Aku ingin berbagi kisah aneh dengan kalian. Mungkin kalian yang akan berpikir bahwa aku yang aneh. Jadi begini, aku masih belum mengerti tentang dunia perbinatangan. Sampai saat ini aku penasaran dengan isi pikiran kucing. Pasti kalian heran alasan aku hanya memilih kucing padahal banyak binatang lain yang juga sulit untuk dipahami.

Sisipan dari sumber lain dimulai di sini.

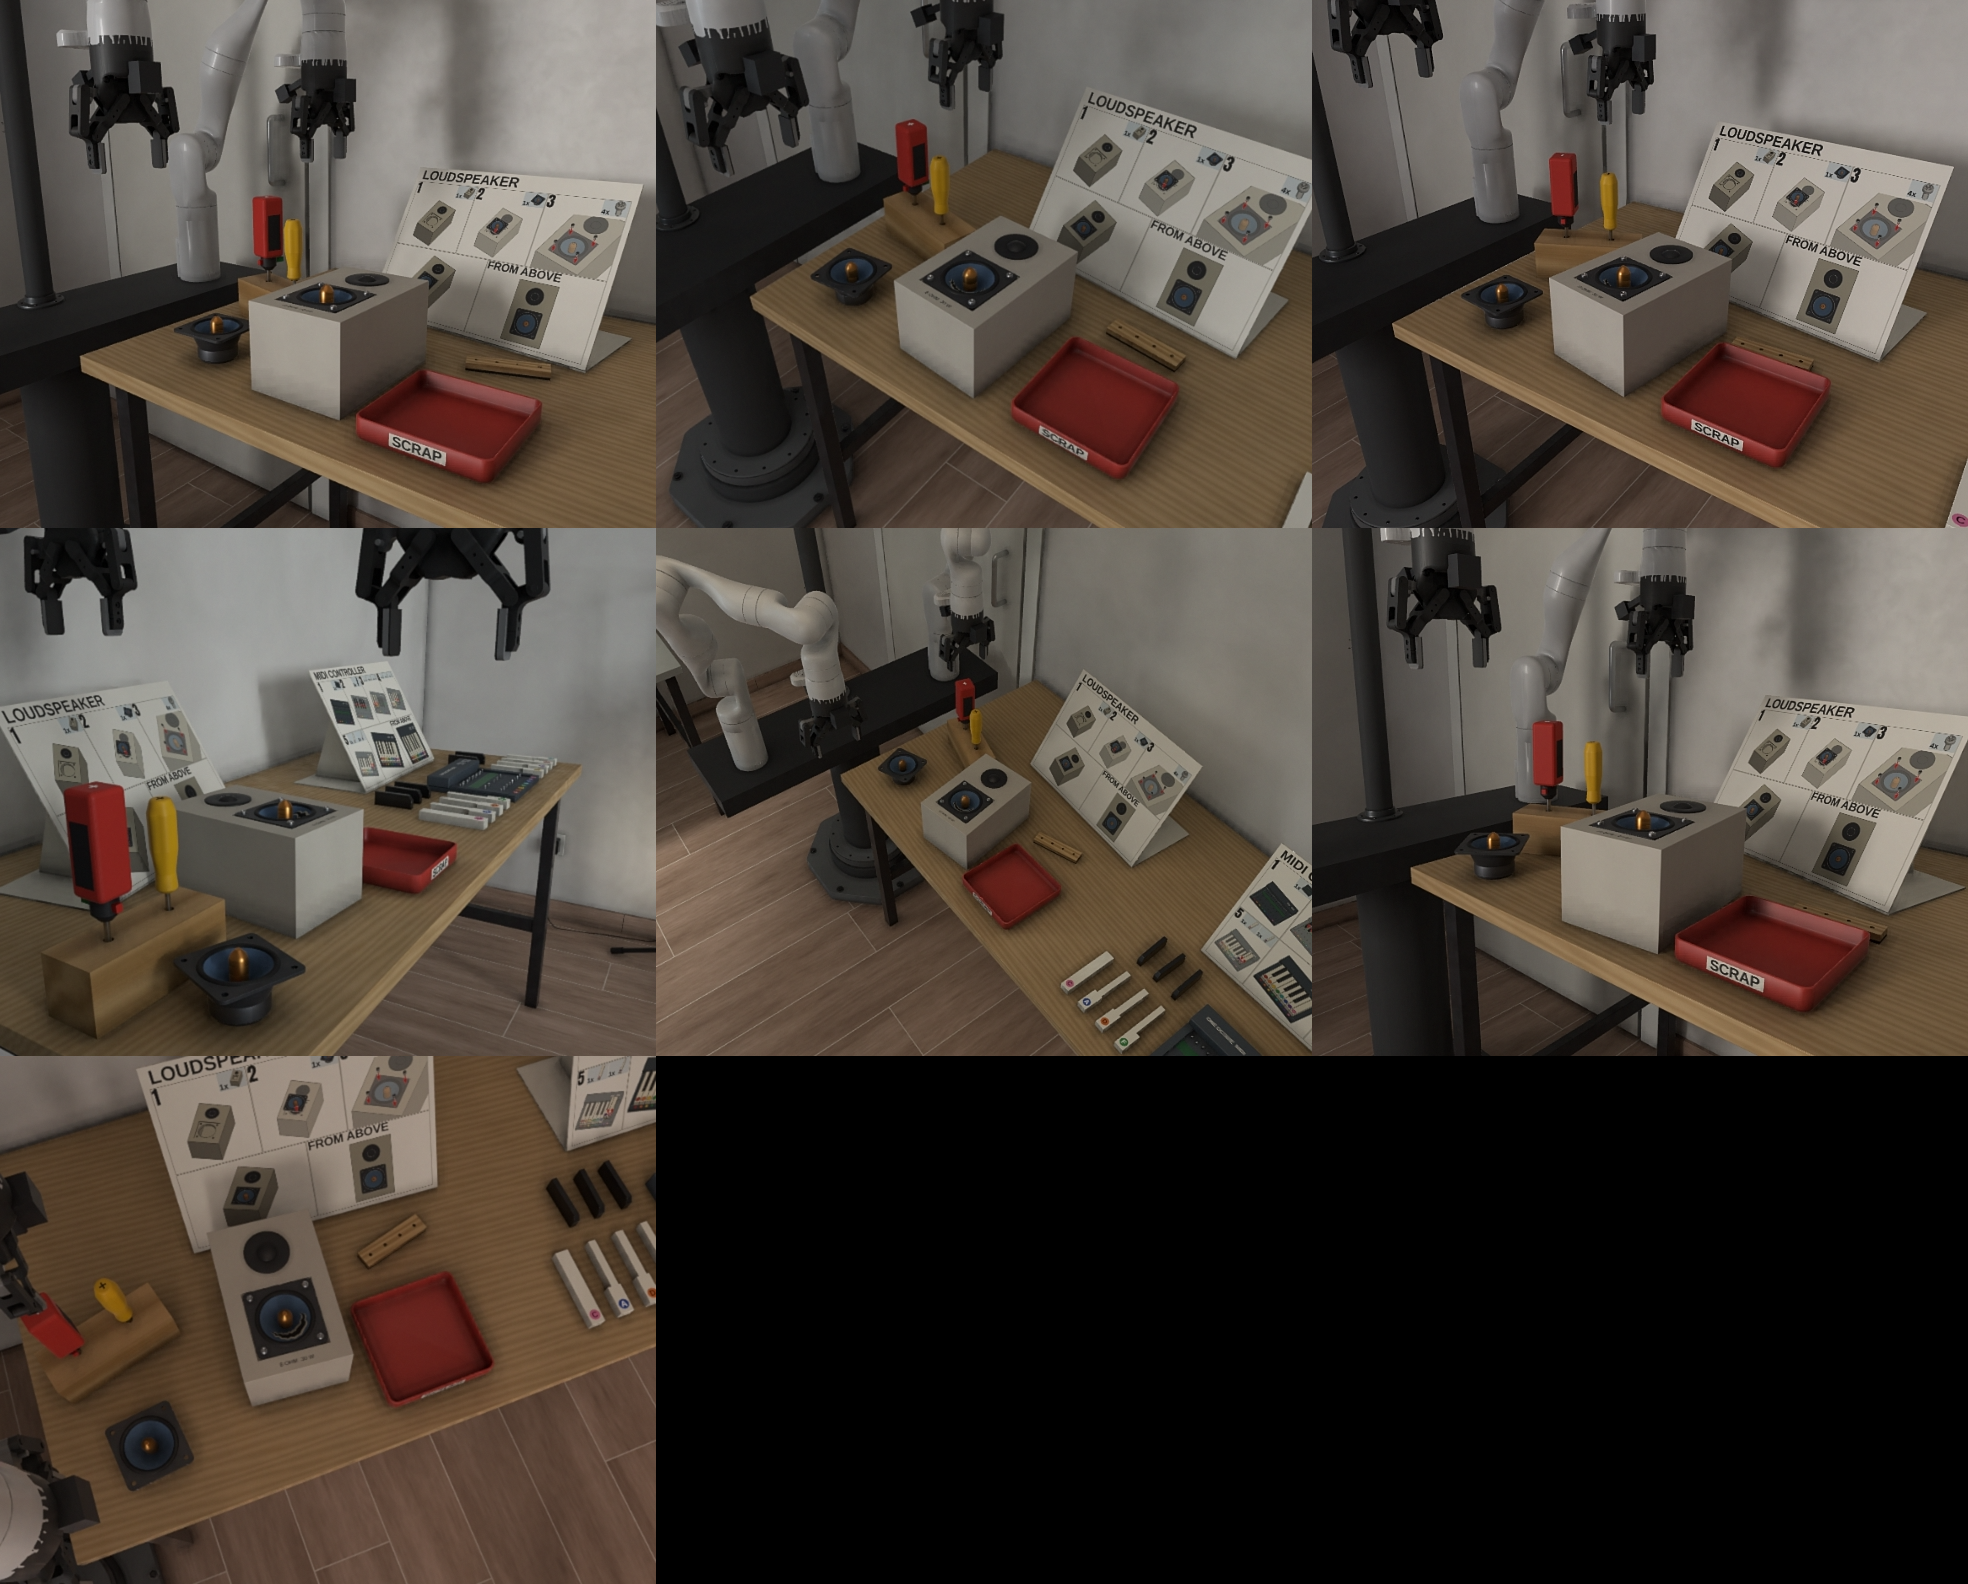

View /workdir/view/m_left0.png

Di rumahku ada banyak binatang peliharaan. Tidak jarang aku bercengrama dengan mereka. Ternyata jika kita mau mendengarkan, banyak hal yang ingin mereka bicarakan dengan kita. Aku sering mengobrol dengan kelinci, betengkar dengan ayam maupun bermain dengan kucing. Aku memahami betul apa yang kelinciku pikirkan. Kalian jangan berpikir macam-macam. Aku benar-benar bisa berbicara dengan kelinciku. Walaupun aku bukan nabi, pada kenyataannya mereka sangat memahami kalimatku.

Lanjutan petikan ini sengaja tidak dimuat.